Том закатал свои брюки и показал шрамы на обоих коленях; затем вынул из ножен свой швейцарский армейский нож и коснулся острием каждой ссадины – на своих коленках и на коленках Кевина, а потом слизнул кровь с голеней мальчугана – вот что особенно потрясло – и сплюнул на четыре стороны света, бормоча тарабарские слова старинной индейской клятвы крови.
Теперь Кевин вышагивал, поглядывая по сторонам с гордостью за свои саднящие коленки. Они были высшим знаком отличия, знаком мужества и единения с холмами. С окружающей природой.
* * *
Весь этот вечер и следующий день бесконечным потоком шли не нужные никому соболезнования. Кевин скрылся от них в бассейне и плавал там в одиночестве.
Позвонил сестре и родителям. Первой, как обычно, не оказалось. Он оставил сообщение. До чего больно было произносить каждое слово! Затем на экране появилась мать. Кевин чувствовал противоестественную смесь силы и беспомощности, когда рассказывал ей о случившемся. Сейчас он остро ощутил, каково было Педро – приехать к нему и сообщить о несчастье.
Искаженное горем родное лицо на экране. После краткой неловкой беседы они с матерью пообещали друг другу вскоре еще созвониться.
Вечером Кевин вышел на кухню и обнаружил там стоящую у плиты Дорис. Та готовила ужин на всех.
– Сегодня моя очередь, – сказал Кевин.
– Знаешь, нам никак не удается найти тех его друзей, – вместо ответа произнесла Дорис. – Я думаю, может, они сами проявятся?
– Да…
Дорис нахмурила брови.
* * *
Кевин проклинал на чем свет стоит бестолковый экипаж «Ганеша»; клял ненасытную Надежду. Довольно неожиданно Надежда объявилась сама – по телевизору. Рука на перевязи, лицо угрюмое, какое-то… перевернутое, что ли. Кевин вспомнил рассказ Тома про ее жизнь; жизнь эта была нелегкой.
Надежда описала подробности кораблекрушения. Без вести пропали еще четыре человека – видимо, они оказались заперты в носовых отсеках и пытались пробраться на корму по палубе. Том исчез во время неразберихи у спасательных лодок, и никто с уверенностью не может сказать, что произошло. Пропал. Каждый думал, что Том сидит в другой лодке.

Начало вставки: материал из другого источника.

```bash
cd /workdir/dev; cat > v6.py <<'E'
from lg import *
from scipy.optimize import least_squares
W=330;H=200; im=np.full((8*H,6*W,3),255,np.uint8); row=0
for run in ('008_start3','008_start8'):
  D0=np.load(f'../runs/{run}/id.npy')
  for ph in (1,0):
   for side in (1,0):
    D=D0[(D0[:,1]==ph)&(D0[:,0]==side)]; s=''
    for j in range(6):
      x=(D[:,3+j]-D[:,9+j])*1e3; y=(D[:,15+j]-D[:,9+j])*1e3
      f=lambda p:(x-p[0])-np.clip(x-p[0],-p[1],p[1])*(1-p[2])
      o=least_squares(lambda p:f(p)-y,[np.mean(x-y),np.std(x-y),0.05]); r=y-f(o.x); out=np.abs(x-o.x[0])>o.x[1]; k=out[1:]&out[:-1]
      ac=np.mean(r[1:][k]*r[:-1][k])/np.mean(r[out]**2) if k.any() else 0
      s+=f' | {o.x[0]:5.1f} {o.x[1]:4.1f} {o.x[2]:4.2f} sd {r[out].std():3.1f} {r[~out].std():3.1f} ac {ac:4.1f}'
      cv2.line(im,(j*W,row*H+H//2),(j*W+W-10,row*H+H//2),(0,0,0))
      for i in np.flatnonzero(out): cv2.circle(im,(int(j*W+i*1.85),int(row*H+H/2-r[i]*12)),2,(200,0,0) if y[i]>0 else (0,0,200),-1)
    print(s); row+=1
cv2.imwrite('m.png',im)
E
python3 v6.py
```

Надежда говорила и говорила, пока Кевин не остановил ее, попросив, чтобы она приехала в Эль-Модену; сказал, что хотел бы ее видеть. Надежда пообещала, но выглядела она ужасно уставшей, измученной, просто-таки выпотрошенной, и Кевин совсем не был уверен, что обещание будет исполнено.
Только после разговора с Надеждой Кевин по-настоящему понял, что произошло; поверил в несчастье. Том умер…
Через две недели работа в доме Оскара подошла к концу. На дворе стояла испепеляющая сентябрьская жара. Всей бригадой ходили они вместе с заказчиком и осматривали каждую дырочку, уплотнения чердачной дверцы и форточек, краску в углах за наличниками, компьютер и все остальное. Вышли на середину мостовой, разглядывали дом издали, трясли пухлую ладонь Оскара и смеялись. Дом выглядел так: тент, растянутый над двумя небольшими флигелями с красным и синим фасадами, увитыми свежей зеленью.
Оскар танцевальным шагом прошел ко входной двери, отвратительным баритоном напевая: «Я шейх аравийский…» – и начал вращаться в пируэте с грацией бегемота, а потом со словами «Ты была б любовь моя!» расставил руки и попытался увлечь с собой Джоди и Габриэлу. Девушки приговаривали хором: «Еще, еще!» – и энергичными толчками в бока помогали кружиться городскому прокурору.